During the COVID-19 pandemic, Burnham publicly clashed with Conservative Prime Minister Boris Johnson, accusing him of taking a “London-centric” approach that unfairly penalized cities in the north. That confrontation earned him the nickname King of the North — a nod to the television series “Game of Thrones” that reflected both his regional advocacy and his broader political ambitions.
Burnham has described his time in national government as “unfinished business,” and his opportunity came when Starmer was pressured to resign by Labour colleagues worried about the party’s declining popularity.
To re-enter Parliament, Burnham needed a seat. A sitting Labour lawmaker agreed to step down, triggering a special election in the Manchester-area district of Makerfield. Burnham won decisively against the candidate from the anti-immigration party Reform UK, reinforcing his image as an electable figure.
When the contest to choose a new Labour leader opened, Burnham ran unopposed.
He has pledged to deliver “a new politics based on unity and hope” and “an economy that works for everybody,” regardless of where people live. A central part of his agenda involves expanding the powers of regional leaders, and he has announced plans to establish a satellite prime minister’s office — a “No. 10 North” — in Manchester.
Herrmann said Burnham’s greatest assets include a gift for compelling storytelling and a sense of empathy that sets him apart from most politicians.
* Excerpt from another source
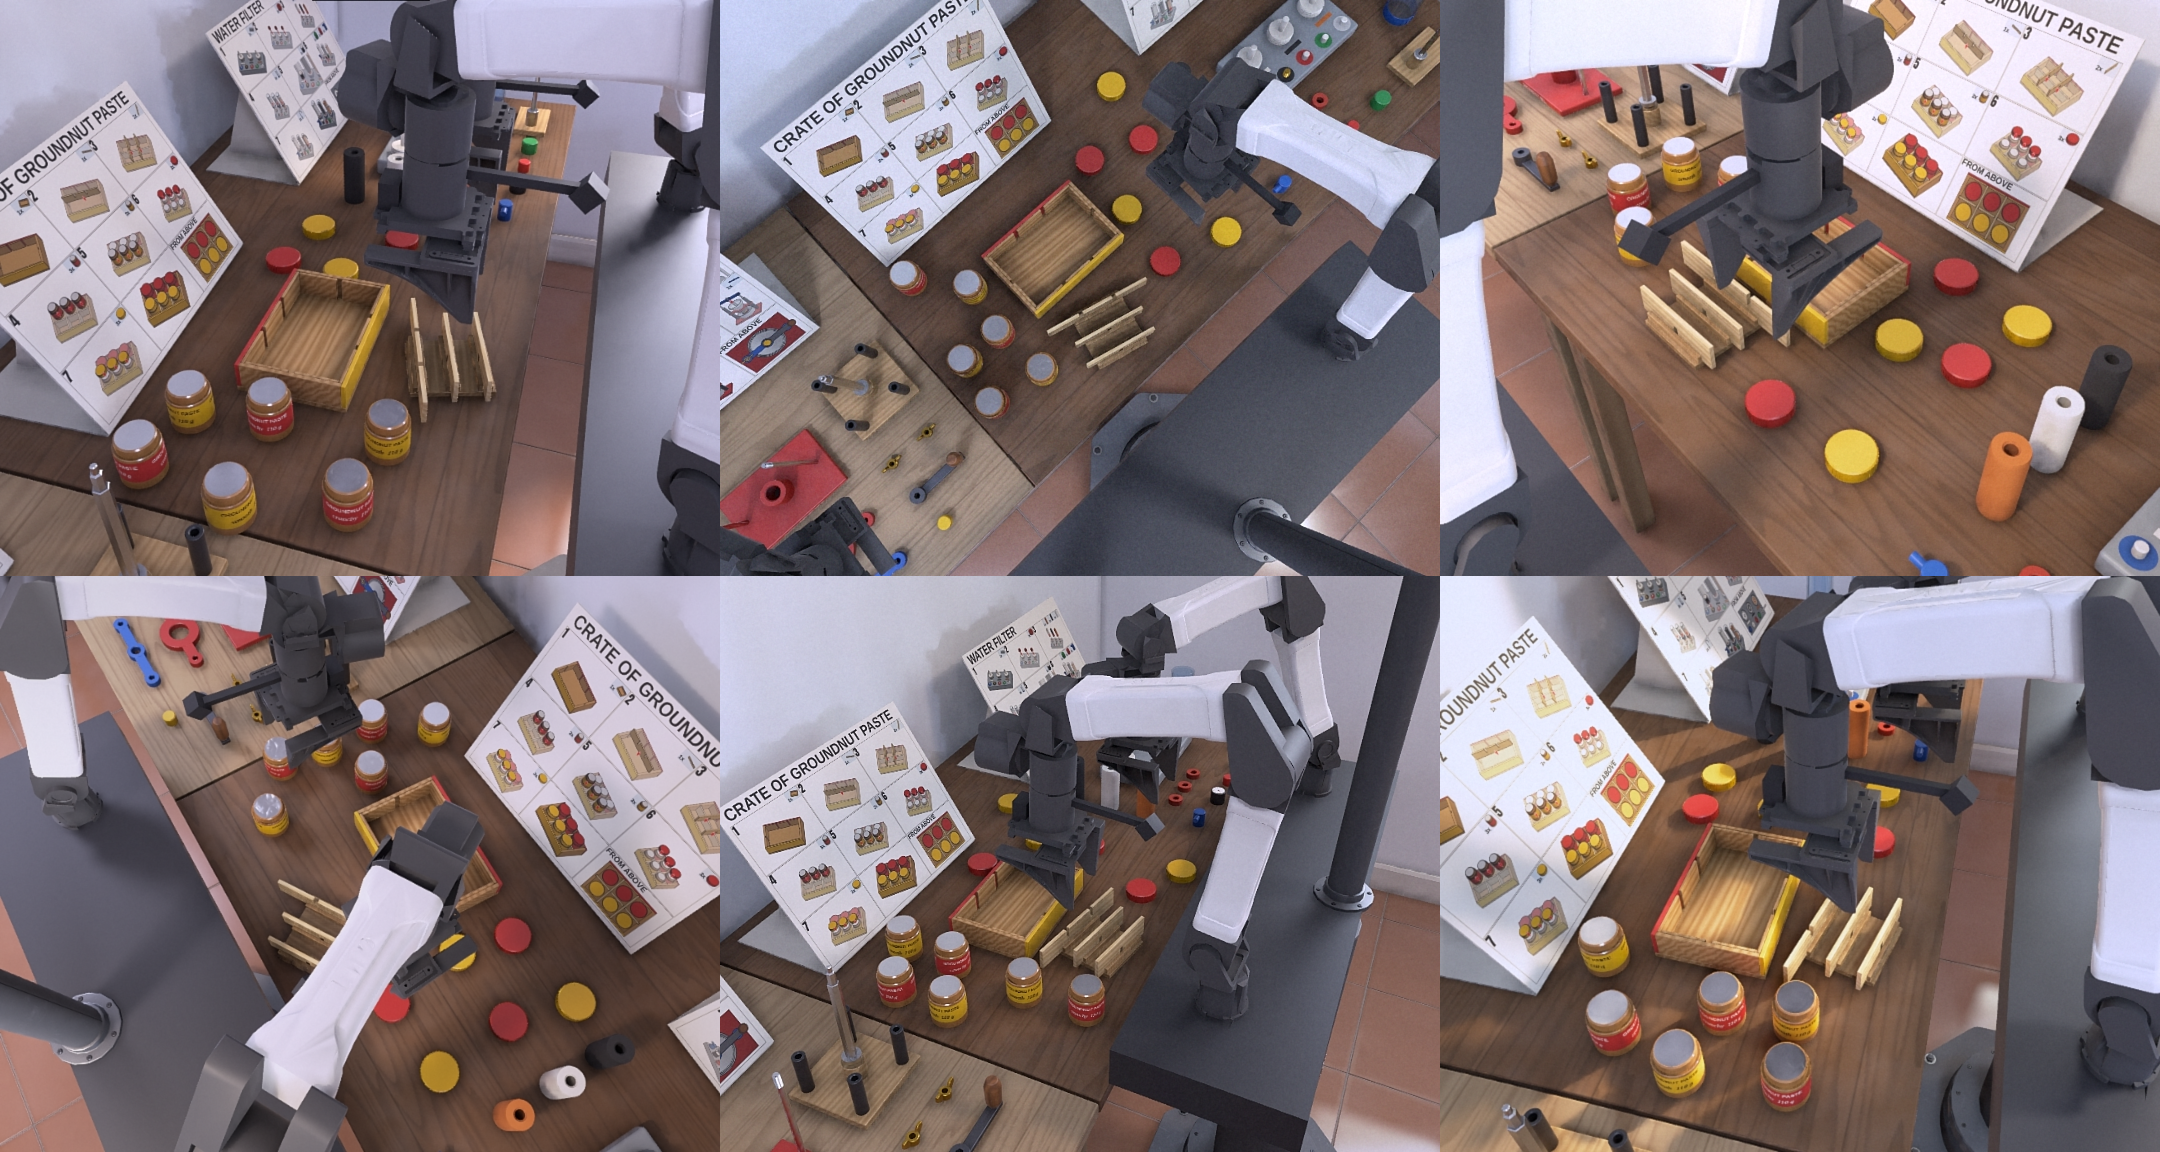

He also credited the incoming prime minister with holding “a set of principles about trying to make the country fairer, trying to bring people out of poverty, that he really does believe in.”
Critics, however, argue that Burnham’s policy platform lacks specifics — particularly around how he intends to fund his promises. He will also inherit many of the same challenges that undermined Starmer, including a sluggish economy, strained public services, and a persistent cost-of-living crisis. His background offers little preparation for foreign policy matters, from the ongoing war in Ukraine to navigating relations with U.S. President Donald Trump.
And governing a nation of 70 million people is a vastly different undertaking than leading a region of 3 million.
Still, Sacha Lord, a Manchester music entrepreneur who served as Burnham’s adviser on the nighttime economy, pushed back on any notion that the new prime minister is too soft for the job.
“He’s not scared of locking horns with people,” Lord said. “Everybody thinks Andy’s this nice, cheeky-chappy guy. But trust me, when he wants something … he tends to get it.”